The Governor, though, feels like a character the show still doesn’t entirely have a handle on, even in his 10th episode as part of the series. At times, he’s held up as someone who’s simply approaching the apocalypse differently from Rick – and who, based on the relative health of Woodbury, might have the right idea. And then there are other times where he’s just a two-dimensional villain, with an added layer of crazy to make sure we don’t start rooting for him ahead of Rick. Shane suffered from this kind of inconsistent characterization, too: some weeks, you were meant to question whether he had the right idea about things and Rick was too stuck on the days gone bye, while in other episodes, he was just a glowering bully looking to take what he felt was his. David Morrissey’s doing the best that he can to weave these two sides of the character into a cohesive whole, but it’s not really working.

“Arrow on the Doorpost” spends a lot of time trying to draw parallels between Rick and the Governor – notably how each man lost his wife without having a chance for one final conversation – but even though Rick is crazier and colder than he used to be, he’s still not at the level of the many things we’ve seen the Governor do (or, in this episode, plan to do). Last week, Rick didn’t save the hitchhiker, but nor did he kill the guy just so he could take his pack. It’s a minor distinction to the hitchhiker, but a major one for those of us with a global view of the show.

And now this season’s endgame hinges on Michonne, who’s also been a cipher for much of the season, albeit better integrated these last few weeks. It’s possible the remaining episodes will bring back the momentum of the fall installments, but “Arrow on the Doorpost” and “Clear” keep leading me to imagine alternate versions of the series (albeit ones that will never exist so long as the ratings are this enormous), whether a Morgan-centric story or simply a zombie apocalypse anthology offering very different kinds of stories set in the same universe – one where, for a week, someone like Milton can be the most important character, rather than an accent to the Rick/Governor showdown that’s supposed to be the most compelling part of the season.

Some other thoughts:

* The zombie apocalypse doesn’t lend itself particularly well to prolonged sex scenes, but we got one between a reconciled Glen and Maggie. (And it was preceded by a darkly funny joke about how Glen can’t have sex with the walkers leering at them.) Was I the only one, though, who spent that entire sequence waiting for some kind of attack (be it by walkers or by the Governor’s forces) to happen while nobody was on watch?

* On the streaming screener, I didn’t get a very good look at whatever prosthetic they duct taped to Hershel’s leg so he could walk and drive the car. Anyone get a better sense of what they rigged it out of?
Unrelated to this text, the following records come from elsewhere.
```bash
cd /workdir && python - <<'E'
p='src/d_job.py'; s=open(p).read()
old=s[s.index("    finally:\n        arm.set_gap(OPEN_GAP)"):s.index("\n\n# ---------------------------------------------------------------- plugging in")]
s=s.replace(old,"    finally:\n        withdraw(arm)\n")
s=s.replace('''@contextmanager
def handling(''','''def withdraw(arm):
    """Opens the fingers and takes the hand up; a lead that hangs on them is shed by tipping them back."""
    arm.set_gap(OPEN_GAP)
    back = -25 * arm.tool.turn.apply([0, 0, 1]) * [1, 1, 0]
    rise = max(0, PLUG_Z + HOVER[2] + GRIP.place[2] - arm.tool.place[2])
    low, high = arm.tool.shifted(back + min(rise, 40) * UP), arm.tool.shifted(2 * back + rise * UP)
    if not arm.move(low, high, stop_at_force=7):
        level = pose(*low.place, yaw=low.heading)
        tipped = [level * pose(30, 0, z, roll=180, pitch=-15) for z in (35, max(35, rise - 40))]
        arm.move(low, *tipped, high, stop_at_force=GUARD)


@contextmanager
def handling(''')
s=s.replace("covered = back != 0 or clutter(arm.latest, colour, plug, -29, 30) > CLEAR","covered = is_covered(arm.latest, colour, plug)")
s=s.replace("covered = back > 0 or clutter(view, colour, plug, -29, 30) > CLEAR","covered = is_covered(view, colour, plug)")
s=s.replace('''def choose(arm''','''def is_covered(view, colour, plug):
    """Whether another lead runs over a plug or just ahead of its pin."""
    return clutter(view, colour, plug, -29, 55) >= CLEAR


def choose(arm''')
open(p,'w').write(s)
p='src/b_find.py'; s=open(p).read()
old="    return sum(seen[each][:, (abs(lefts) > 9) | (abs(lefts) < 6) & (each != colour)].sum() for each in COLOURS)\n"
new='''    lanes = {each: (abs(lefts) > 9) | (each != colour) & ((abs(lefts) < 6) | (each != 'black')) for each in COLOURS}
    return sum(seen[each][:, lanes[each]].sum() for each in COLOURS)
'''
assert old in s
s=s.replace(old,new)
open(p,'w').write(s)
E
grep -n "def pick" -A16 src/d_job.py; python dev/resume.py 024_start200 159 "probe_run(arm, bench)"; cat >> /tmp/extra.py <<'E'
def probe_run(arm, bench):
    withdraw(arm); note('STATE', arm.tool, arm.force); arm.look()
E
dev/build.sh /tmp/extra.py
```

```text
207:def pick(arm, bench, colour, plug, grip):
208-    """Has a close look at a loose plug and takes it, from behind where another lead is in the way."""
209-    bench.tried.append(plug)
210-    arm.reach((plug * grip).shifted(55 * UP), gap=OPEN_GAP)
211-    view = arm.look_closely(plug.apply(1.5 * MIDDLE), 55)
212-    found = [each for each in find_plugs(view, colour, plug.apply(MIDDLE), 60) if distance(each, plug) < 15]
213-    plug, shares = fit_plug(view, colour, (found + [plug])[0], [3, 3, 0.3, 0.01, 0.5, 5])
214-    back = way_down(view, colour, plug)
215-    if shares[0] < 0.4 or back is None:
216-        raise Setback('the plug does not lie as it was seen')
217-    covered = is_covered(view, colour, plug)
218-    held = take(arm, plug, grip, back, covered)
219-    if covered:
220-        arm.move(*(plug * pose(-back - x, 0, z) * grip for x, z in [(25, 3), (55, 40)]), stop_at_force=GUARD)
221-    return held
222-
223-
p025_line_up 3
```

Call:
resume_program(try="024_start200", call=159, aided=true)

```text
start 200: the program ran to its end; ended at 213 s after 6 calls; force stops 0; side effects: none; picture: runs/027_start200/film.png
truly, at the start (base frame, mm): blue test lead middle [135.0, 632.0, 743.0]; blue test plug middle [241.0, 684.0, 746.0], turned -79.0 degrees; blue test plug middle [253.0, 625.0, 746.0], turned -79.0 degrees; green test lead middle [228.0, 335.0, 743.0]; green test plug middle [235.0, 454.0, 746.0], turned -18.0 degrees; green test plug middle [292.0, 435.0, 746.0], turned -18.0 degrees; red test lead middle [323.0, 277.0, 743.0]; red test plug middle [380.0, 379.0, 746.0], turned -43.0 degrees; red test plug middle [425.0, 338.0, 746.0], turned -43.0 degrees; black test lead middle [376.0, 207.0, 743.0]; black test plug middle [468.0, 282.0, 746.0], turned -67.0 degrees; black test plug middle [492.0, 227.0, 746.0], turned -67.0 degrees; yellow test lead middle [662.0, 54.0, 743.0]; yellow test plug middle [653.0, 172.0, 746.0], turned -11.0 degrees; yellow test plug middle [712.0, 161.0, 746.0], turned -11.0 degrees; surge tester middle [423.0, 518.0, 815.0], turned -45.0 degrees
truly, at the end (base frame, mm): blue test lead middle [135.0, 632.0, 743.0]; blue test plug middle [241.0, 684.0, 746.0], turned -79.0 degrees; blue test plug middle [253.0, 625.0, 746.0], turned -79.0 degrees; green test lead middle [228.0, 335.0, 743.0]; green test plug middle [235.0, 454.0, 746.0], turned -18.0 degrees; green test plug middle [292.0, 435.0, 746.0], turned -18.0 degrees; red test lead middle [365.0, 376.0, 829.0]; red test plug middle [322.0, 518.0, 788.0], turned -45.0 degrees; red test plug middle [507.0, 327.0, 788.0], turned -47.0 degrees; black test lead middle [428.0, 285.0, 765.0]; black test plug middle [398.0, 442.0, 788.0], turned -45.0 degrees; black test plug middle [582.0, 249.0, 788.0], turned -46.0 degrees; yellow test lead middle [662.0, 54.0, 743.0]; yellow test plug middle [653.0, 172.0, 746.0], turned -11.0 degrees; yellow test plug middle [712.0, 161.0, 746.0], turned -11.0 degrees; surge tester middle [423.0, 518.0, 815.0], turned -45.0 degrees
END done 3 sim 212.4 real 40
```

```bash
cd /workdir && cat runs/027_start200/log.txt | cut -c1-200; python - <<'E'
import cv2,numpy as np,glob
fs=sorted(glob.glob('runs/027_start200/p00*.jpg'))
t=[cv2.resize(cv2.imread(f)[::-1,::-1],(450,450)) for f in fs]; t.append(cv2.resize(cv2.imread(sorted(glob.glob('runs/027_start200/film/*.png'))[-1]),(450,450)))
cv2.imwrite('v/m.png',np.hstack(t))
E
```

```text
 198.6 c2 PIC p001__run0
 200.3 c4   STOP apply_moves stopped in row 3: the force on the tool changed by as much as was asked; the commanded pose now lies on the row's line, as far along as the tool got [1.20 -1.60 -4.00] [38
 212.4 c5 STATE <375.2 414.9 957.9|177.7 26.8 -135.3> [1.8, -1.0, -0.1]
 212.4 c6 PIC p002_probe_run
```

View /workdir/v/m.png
* Last week, several of you said it looked like Rick and Michonne wound up taking several bags of guns from Morgan’s stash, and that was clearly correct based on the arsenal set up in the prison common room.

Once again, let me remind you again of this blog’s No Spoiler rule and how it applies to this show, as I’ve had to delete a bunch of comments the last few weeks that violated it. Basic things to remember before commenting:

1. No talking about the previews for the next episode.
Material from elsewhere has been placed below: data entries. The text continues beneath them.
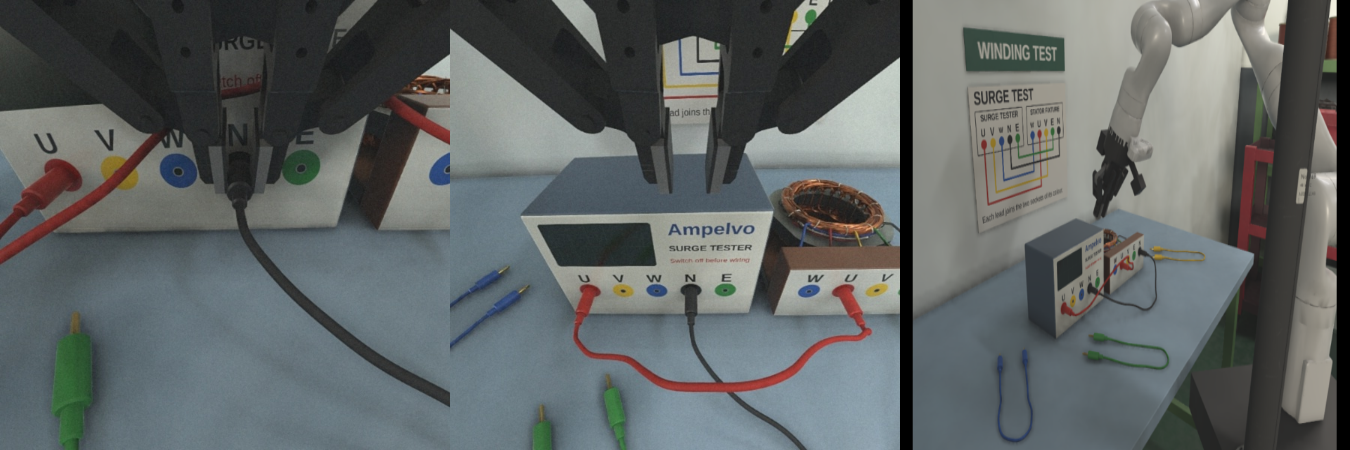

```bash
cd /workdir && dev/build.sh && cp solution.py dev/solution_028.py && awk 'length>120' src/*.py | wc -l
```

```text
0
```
2. No talking about anything else you know about upcoming episodes from other sources – and, yes, that includes anything Mazzara and Kirkman have said in interviews.

3. No talking about anything that’s happened in the comic that hasn’t happened in the TV show yet. (Or anything that’s been revealed, like character backstory and motivation.) As with “Game of Thrones,” the goal is to treat “The Walking Dead” TV show as exactly that, and not as an excuse for endless comparisons with the comics. If you want to talk about the comics, feel free to start up a discussion thread on our message boards.

With that in mind, what did everybody else think?